Flower odors that deceive and attract insects: Enzyme evolution occurred independently in three plant genera — National Museum of Nature and Science and others

Flowers that attract insects with the smell of rotting meat so they will carry pollen have been found to have evolved odor-related enzymes independently in three different plant genera, according to research by a group from the National Museum of Nature and Science and other organizations. The evolution occurred through the substitution of just two or three amino acids. The mechanisms of odor production have been clarified at the genetic level, suggesting this could serve as a representative example of "convergent evolution" in future biology textbooks.

Rafflesia and titan arum (Amorphophallus titanum), which bear giant flowers in Southeast Asia, deceive insects with the smell of rotting meat and lure them into their flowers. Insects that move around inside the flowers get pollen on them, and when these insects are attracted to other flowers, they carry out pollination. This is a typical example of biological mimicry called "carrion mimicry" and is a research topic in biological evolution. However, understanding how carrion mimicry evolved in plants requires comparative studies between closely related species that include both those that perform carrion mimicry and those that don't, and it is difficult to find such plant groups.
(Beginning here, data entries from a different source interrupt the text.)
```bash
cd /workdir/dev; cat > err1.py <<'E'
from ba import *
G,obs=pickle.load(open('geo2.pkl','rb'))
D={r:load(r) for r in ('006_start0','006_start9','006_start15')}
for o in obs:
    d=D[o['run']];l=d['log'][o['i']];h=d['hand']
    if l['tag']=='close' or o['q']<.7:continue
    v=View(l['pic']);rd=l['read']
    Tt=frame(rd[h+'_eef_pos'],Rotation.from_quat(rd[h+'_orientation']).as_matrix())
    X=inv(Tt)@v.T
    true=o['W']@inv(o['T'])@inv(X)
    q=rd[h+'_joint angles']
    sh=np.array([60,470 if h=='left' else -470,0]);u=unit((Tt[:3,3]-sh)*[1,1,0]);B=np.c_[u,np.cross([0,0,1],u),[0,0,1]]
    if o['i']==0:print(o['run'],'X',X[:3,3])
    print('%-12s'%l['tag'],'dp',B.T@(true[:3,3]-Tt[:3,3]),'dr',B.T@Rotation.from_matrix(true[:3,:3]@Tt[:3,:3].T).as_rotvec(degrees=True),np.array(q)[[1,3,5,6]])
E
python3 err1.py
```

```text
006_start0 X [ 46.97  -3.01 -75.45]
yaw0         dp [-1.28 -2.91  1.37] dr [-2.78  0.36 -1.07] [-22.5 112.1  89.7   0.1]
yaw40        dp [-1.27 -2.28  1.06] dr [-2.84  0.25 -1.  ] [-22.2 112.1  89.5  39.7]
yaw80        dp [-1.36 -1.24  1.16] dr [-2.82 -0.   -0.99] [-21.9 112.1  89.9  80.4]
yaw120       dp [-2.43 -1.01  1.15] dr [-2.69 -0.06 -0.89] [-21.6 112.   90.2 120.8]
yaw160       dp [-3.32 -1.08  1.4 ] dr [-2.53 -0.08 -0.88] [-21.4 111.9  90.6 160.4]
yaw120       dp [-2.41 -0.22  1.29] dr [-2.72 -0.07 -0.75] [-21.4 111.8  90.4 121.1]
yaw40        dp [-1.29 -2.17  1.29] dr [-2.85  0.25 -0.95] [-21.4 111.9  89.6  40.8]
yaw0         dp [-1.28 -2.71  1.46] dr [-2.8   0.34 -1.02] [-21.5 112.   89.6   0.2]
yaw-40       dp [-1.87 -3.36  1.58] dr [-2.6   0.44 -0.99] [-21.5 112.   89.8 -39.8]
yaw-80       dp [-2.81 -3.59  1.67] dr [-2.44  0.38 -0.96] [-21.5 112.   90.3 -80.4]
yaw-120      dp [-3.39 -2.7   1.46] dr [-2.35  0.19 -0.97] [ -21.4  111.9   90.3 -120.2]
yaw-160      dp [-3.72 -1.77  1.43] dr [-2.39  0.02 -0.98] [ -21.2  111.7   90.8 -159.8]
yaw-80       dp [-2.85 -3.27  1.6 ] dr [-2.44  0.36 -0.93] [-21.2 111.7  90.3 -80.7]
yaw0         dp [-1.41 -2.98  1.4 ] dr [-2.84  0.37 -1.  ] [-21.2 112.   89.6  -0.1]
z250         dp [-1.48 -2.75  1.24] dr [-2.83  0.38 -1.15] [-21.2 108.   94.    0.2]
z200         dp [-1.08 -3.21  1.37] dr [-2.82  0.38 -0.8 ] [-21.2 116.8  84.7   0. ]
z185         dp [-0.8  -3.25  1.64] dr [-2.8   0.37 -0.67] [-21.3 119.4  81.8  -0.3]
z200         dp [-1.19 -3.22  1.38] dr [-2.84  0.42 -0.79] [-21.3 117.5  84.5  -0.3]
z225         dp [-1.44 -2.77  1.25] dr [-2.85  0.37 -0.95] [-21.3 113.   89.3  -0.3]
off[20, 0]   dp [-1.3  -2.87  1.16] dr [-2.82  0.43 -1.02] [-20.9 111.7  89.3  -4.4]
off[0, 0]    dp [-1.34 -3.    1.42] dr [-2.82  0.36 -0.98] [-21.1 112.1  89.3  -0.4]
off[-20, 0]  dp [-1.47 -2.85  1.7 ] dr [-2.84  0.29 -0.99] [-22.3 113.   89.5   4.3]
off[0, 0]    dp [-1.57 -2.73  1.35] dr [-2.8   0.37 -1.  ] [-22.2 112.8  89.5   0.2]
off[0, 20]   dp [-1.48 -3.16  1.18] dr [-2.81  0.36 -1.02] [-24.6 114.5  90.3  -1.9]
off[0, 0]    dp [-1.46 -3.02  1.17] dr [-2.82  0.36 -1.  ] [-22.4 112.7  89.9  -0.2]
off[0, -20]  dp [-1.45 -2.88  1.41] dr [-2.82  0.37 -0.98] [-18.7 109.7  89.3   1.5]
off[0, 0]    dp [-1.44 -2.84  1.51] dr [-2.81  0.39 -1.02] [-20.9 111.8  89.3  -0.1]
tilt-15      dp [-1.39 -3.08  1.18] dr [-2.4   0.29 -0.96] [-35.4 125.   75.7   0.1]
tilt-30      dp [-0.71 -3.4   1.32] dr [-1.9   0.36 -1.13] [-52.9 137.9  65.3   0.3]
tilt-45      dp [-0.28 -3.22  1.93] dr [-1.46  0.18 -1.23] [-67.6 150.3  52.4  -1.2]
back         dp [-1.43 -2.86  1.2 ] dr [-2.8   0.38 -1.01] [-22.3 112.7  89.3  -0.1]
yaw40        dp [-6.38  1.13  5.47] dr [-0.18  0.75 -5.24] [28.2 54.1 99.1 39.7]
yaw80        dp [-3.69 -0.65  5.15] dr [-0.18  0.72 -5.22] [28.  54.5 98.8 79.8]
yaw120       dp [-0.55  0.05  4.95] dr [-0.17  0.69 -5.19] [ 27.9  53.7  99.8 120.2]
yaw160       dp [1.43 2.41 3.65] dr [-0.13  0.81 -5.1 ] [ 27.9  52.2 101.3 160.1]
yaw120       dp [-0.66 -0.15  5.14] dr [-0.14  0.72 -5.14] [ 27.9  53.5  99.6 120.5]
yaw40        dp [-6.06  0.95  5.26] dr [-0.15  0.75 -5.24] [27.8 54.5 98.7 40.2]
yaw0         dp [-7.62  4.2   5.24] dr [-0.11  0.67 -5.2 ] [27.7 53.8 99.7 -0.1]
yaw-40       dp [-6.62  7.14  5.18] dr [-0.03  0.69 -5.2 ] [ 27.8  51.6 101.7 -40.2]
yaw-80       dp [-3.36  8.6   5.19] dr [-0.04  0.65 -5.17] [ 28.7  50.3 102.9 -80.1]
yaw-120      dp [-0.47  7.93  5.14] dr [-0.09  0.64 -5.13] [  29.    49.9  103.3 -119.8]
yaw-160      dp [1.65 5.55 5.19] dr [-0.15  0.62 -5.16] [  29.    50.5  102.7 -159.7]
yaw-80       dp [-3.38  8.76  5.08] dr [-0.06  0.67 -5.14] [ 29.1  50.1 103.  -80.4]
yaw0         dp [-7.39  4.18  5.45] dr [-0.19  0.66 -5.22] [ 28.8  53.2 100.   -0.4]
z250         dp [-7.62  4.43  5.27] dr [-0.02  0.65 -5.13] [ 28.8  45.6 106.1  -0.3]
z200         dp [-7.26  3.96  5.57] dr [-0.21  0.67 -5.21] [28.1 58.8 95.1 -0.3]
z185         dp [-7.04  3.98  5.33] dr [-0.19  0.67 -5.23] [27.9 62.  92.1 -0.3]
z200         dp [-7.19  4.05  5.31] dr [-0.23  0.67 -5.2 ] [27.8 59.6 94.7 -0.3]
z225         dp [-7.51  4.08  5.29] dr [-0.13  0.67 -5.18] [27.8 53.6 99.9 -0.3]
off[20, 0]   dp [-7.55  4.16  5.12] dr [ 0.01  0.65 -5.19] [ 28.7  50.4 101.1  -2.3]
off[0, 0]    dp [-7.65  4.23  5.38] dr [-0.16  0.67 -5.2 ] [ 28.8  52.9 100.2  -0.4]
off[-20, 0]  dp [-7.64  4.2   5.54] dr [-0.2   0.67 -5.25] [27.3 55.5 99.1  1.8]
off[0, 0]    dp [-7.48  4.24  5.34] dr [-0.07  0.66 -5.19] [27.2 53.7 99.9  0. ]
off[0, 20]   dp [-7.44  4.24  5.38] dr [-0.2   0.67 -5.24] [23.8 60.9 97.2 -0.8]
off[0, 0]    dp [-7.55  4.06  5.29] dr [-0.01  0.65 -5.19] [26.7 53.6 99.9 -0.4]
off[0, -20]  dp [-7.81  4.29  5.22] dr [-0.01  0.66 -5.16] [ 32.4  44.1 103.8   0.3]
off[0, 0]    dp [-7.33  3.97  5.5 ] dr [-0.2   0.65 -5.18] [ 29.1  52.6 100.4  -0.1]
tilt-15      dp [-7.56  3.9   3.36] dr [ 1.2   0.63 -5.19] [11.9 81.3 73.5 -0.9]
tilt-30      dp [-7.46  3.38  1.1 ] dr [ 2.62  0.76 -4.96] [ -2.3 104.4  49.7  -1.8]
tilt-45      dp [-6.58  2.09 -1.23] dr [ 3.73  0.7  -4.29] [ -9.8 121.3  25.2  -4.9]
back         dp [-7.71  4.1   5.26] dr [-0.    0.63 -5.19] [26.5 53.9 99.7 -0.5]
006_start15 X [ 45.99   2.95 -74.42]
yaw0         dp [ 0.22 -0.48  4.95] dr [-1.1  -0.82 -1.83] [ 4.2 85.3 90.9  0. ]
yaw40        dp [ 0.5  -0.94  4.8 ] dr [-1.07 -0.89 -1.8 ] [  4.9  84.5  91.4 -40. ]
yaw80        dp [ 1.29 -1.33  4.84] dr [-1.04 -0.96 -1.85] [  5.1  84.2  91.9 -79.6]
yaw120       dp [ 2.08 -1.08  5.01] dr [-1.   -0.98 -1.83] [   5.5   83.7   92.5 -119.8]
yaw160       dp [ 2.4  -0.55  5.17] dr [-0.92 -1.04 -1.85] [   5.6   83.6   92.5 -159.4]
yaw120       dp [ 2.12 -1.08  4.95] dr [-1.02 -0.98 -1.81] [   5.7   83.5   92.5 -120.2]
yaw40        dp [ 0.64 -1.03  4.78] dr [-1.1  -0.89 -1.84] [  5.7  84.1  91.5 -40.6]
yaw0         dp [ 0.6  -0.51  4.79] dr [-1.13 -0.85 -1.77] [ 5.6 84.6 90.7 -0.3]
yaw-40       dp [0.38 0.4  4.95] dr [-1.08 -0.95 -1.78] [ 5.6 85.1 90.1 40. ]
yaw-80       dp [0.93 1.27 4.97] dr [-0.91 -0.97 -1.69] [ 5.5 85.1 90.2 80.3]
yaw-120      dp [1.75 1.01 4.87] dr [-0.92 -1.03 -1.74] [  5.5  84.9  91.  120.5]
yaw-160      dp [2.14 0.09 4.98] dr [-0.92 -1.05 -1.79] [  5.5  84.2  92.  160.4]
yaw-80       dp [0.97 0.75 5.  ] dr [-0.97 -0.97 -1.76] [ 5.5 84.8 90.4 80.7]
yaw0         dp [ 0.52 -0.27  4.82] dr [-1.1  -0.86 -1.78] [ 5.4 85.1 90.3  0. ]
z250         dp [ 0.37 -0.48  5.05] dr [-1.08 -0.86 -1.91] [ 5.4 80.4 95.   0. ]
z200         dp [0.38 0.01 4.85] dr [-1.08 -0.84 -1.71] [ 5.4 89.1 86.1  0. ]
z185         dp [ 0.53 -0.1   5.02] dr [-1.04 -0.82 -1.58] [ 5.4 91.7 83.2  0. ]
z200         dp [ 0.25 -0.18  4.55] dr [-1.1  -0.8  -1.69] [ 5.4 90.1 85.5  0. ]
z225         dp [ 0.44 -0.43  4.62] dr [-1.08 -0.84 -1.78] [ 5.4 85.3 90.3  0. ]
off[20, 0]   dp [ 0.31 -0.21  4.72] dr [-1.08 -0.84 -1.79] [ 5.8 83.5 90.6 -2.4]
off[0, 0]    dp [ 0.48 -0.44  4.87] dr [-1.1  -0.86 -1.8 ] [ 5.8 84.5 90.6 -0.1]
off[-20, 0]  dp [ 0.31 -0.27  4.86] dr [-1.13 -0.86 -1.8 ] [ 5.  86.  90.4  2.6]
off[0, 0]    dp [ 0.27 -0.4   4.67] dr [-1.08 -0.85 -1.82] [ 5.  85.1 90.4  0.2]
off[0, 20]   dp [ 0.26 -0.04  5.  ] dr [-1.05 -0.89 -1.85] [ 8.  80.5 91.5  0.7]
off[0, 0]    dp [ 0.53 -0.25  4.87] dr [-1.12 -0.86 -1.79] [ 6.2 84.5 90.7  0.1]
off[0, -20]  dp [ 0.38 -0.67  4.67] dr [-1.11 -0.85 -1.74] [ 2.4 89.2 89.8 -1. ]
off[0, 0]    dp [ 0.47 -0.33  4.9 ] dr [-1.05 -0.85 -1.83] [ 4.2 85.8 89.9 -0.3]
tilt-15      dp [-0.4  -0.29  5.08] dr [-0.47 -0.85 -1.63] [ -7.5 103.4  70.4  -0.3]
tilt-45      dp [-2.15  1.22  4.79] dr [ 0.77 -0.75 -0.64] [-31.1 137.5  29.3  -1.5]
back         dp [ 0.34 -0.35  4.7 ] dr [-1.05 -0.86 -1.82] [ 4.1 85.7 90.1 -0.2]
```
Senior Researcher Yudai Okuyama, who studies evolutionary biology at Tsukuba Botanical Garden in the National Museum of Nature and Science and his colleagues focused on the varying intensity of odors among 50 endemic Japanese species of the genus Asarum. After confirming that the source of the foul odor was dimethyl disulfide, which contains two sulfur atoms and a methyl group, they conducted transcriptome (total expressed gene) analysis on flowers from 26 species and 30 accessions of Asarum to determine which genes were highly active in each accession.

As a result, they discovered two genes involved in sulfur metabolism. When they produced recombinant proteins from these two genes, they found a protein called "SBP" consisting of approximately 500 amino acids. Functional analysis revealed that it had the enzymatic activity to produce dimethyl disulfide, the source of the odor.

The SBP enzyme, which appears to produce the odor source, had three subtypes based on differences in amino acid sequences. One of these had the same function as enzymes found in animals including humans and bacteria. Okuyama and his colleagues created a phylogenetic tree from SBP gene sequences, including not only Asarum (which belongs to the Aristolochiaceae family) but also Asarum Simile, Symplocarpus renifolius, Euroya japonica, and Amorphophallus titanum, which belong to different taxonomic groups at the family level but also produce malodorous flowers.

Tracing the evolutionary process of the genes revealed that gene duplication resulted in two SBP genes within the genome, with one SBP apparently changing to synthesize dimethyl disulfide. Comparison of SBP subtypes showed that the ability to synthesize odor or not was determined by differences in just two or three amino acids, with independent evolution occurring in each malodorous flower.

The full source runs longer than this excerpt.